Fuller Theological Seminary recently announced plans to sell its 70-year-old Pasadena, California, campus and move to nearby Pomona to build a state-of-the-art facility from the ground up. Tod Bolsinger, vice president and chief of leadership formation, says the move will “enable us to do both the highest levels of academic research and graduate education, hybrid and online education with students all over the world, and offer learning experiences and an online learning community of Christian leaders for life.”
Fuller is one of a handful of seminaries moving their main campuses to new locations and/or closing satellite sites to double down on growing trends in online and hybrid education. Southern Evangelical Seminary recently moved to Charlotte, North Carolina, with a similar goal of expanding their capacity to serve a growing number of online and residential students. As fewer denominations require formal degrees for church leaders, and more seminary students serve in ministry contexts they don’t want to leave, seminaries are increasingly recognizing the need to diversify and adapt their training options to meet the changing needs of this new breed of student.
Making Education Affordable
According to the Auburn Center for the Study of Theological Education, the average level of debt for those graduates who borrowed grew from $11,043 in 1991 to $25,018 in 2001 and $38,704 in 2011. Couple that with the fact that, according to the U.S. Department of Education, nearly 70 percent of students who earned a bachelor’s degree also incurred an average debt load of $29,400, and seminary graduates face a lot of red ink.
A couple of ways seminaries are addressing the rising cost of education include reducing the number of credits required for advanced degrees and providing more online, hybrid and intensive courses at a reduced cost. Fifty percent of Association of Theological Schools member seminaries now require fewer than 90 credit hours for an M.Div., and a number of seminaries now offer a majority of their degrees fully online.
Since Bethel Seminary started offering a number of master and doctoral programs completely online, the school has received positive feedback from many students whose only path to a degree was the online option. Jeannine Brown and Justin A. Irving, co-vice president and deans at Bethel, say, “Our goal is to offer transformational education to students who might not otherwise have been able to get a seminary education.”
Building a Solid Foundation
Seminaries feel an inherent tension between staying on the cutting edge of innovations and trends in online education and ensuring that students graduate with a solid foundation in biblical studies, theology, biblical languages, church history and so forth.
“Seminary education isn’t just a matter of accumulating knowledge, it’s a way of thinking.
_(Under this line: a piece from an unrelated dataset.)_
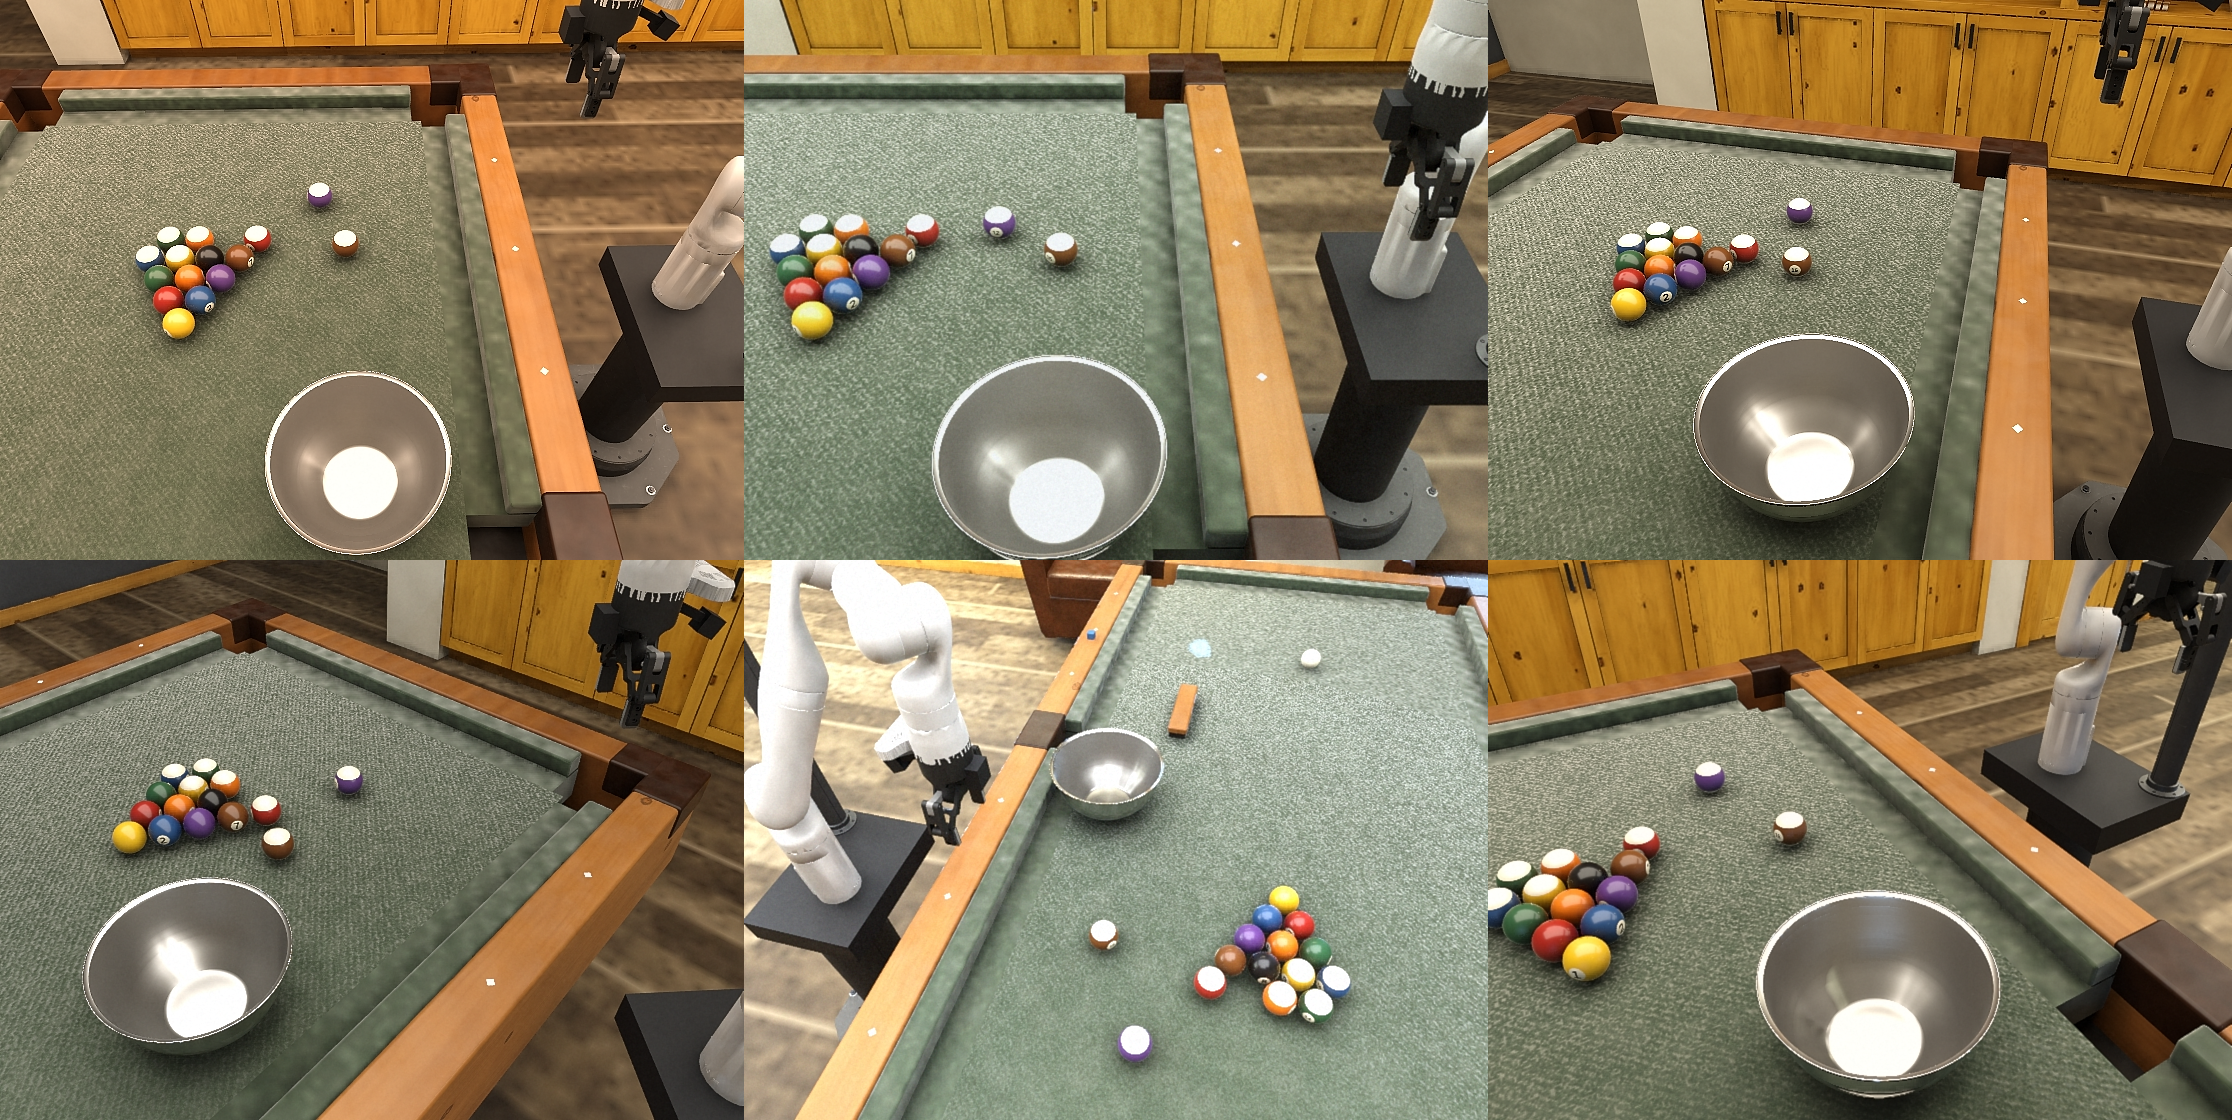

It’s the building of wisdom and convictional courage,” David McAllister-Wilson, president of Wesley Theological Seminary in Washington, D.C., writes in A New Church and a New Seminary. “Something important is lost when people preparing for ministry don’t ‘go away’ to seminary, or when too much is taught and learned in front of a computer screen.” (Abingdon Press, 2018).
Beeson Divinity School has intentionally bucked the trend toward online education. “We believe theological education should take place face-to-face in community because Christian ministry is necessarily personal and communal,” says associate dean Grant Taylor. “Therefore, we do not offer distance or online education for our degrees. We want our faculty and students to know one another as they worship, study, learn, serve and at times, suffer together in community.”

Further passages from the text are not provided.